Microsoft released research showing that in 2025, global adoption of artificial intelligence (AI) saw a significant increase, rising to 16.3 percent of the world’s population, up from 15.1 percent earlier in the year. Notably, approximately one in six people are now utilizing generative AI tools, marking a noteworthy advancement for a technology that has only recently gained mainstream traction. According to the Microsoft AI Economy Institute, this growth reveals a widening divide, with the Global North experiencing nearly double the adoption rate of the Global South—24.7 percent compared to 14.1 percent among the working-age population. Early infrastructure and policy investment continues to correlate strongly with adoption, with a small number of countries pulling far ahead.
Nearly half of U.S. workers now report using artificial intelligence tools at work at least a few times per year, with usage steadily increasing through 2025, according to a Gallup report. While 37% of employees believe their employers have implemented AI to enhance productivity and efficiency, 40% disagree, and 23% are uncertain about their organization’s AI strategy. Despite the rising adoption of AI, a significant “trust gap” persists; workers desire transparency about AI usage in their workplaces. While 45% of employees use AI tools at least annually, only about 10% engage daily, largely concentrated in knowledge-based roles. Workers express a preference for viewing AI as an empowering tool rather than a replacement, highlighting the importance of supportive managerial strategies for broader AI integration.
Why do we care?
AI isn’t being adopted as a strategy. It’s being adopted as a workaround.
Employees are using AI because it helps them get work done—not because their organization has told them how, when, or why to use it. Leadership often can’t explain their AI posture, and workers notice. That’s where the trust gap comes from.
The global numbers reinforce this. High adoption follows infrastructure and policy maturity. Where those are missing, AI use is sporadic and opportunistic. That doesn’t scale. It fragments.

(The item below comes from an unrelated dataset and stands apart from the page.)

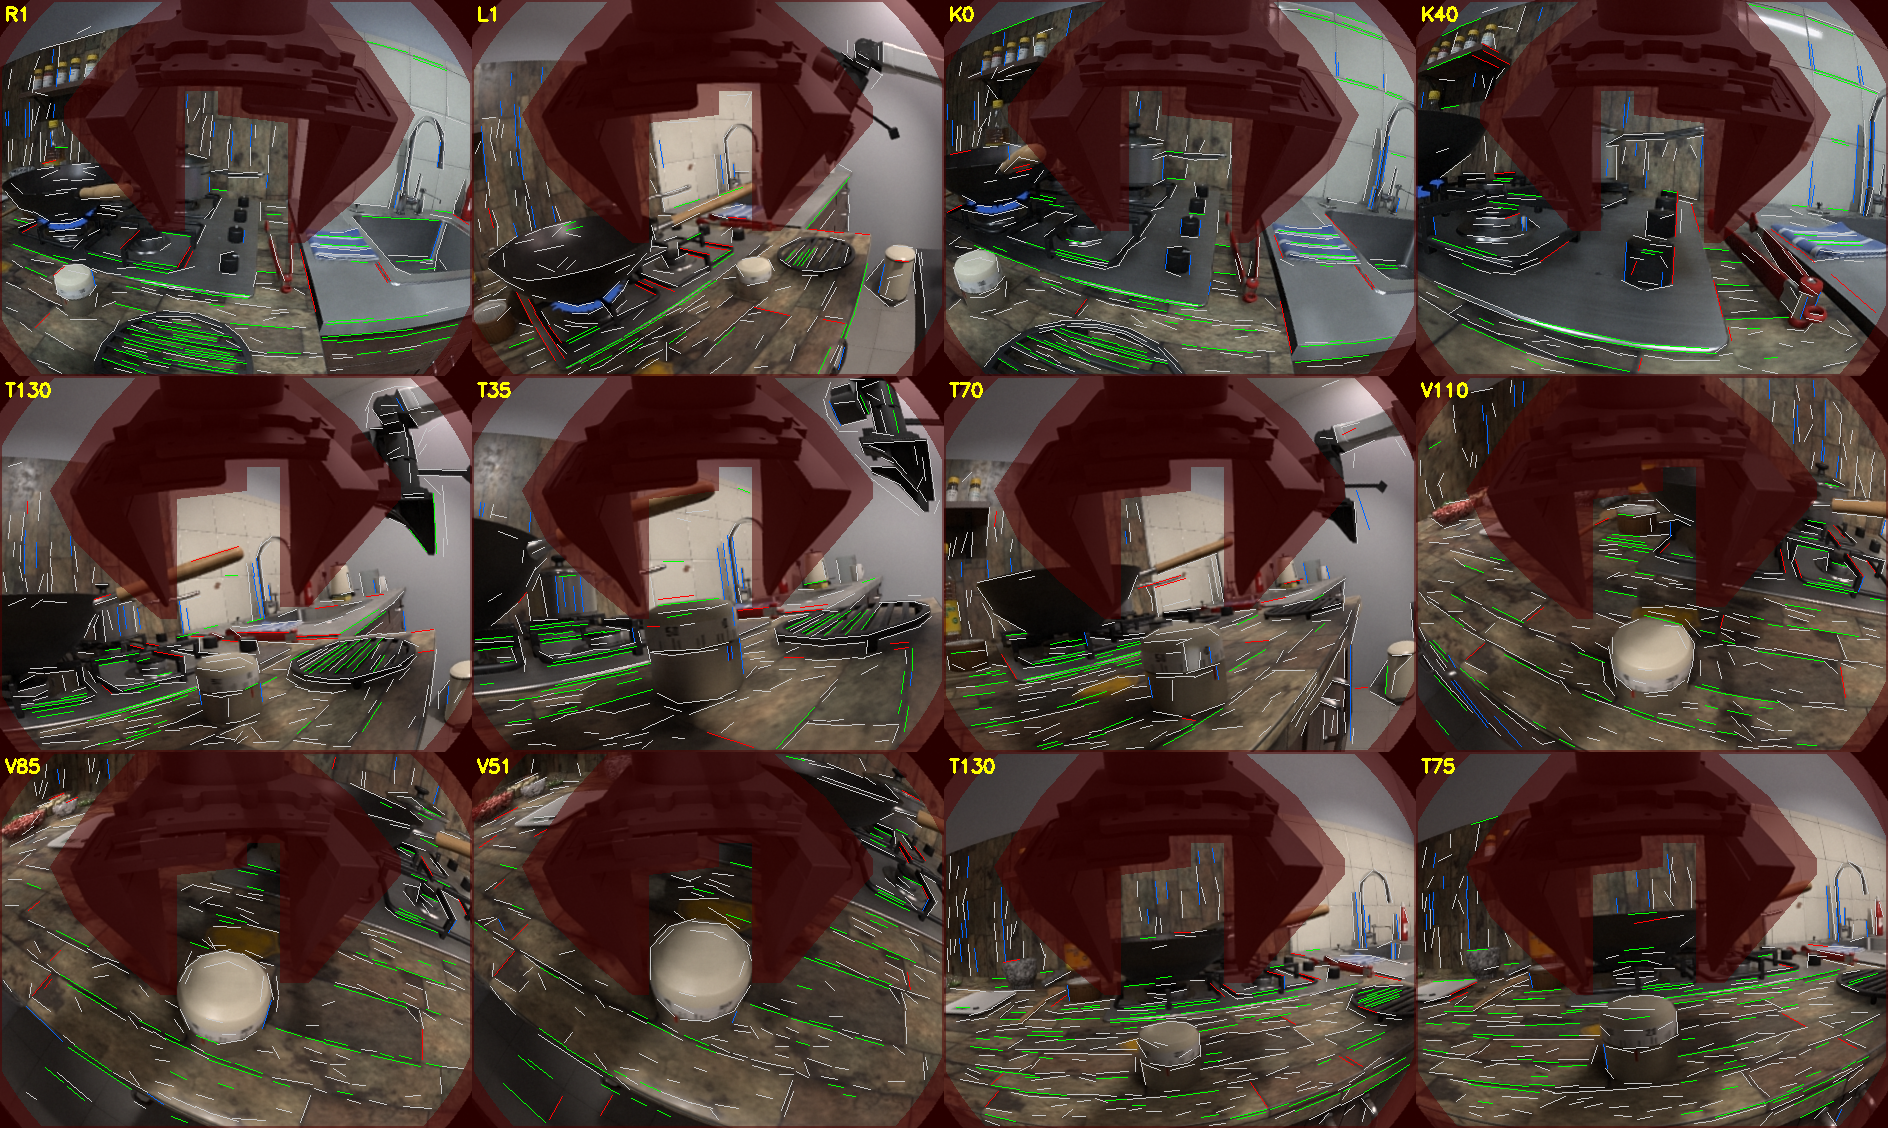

The dangerous MSP behavior here is equating “more usage” with “more value” and giving away governance as an implied part of tool deployment. If responsibility is increasing and revenue is not, MSPs are subsidizing risk without pricing it
If you help a client roll out AI tools without defining governance, you’re not enabling productivity—you’re enabling inconsistency and risk. When something goes wrong, the question won’t be “who approved this tool?” It’ll be “why didn’t IT stop it?”
This matters now because AI is already embedded in day-to-day work, just not in a way anyone fully owns. The next phase isn’t about convincing people to use AI. It’s about deciding who is responsible for its outcomes.
If MSPs don’t claim that role deliberately, they’ll inherit it accidentally. And that’s a bad place to be.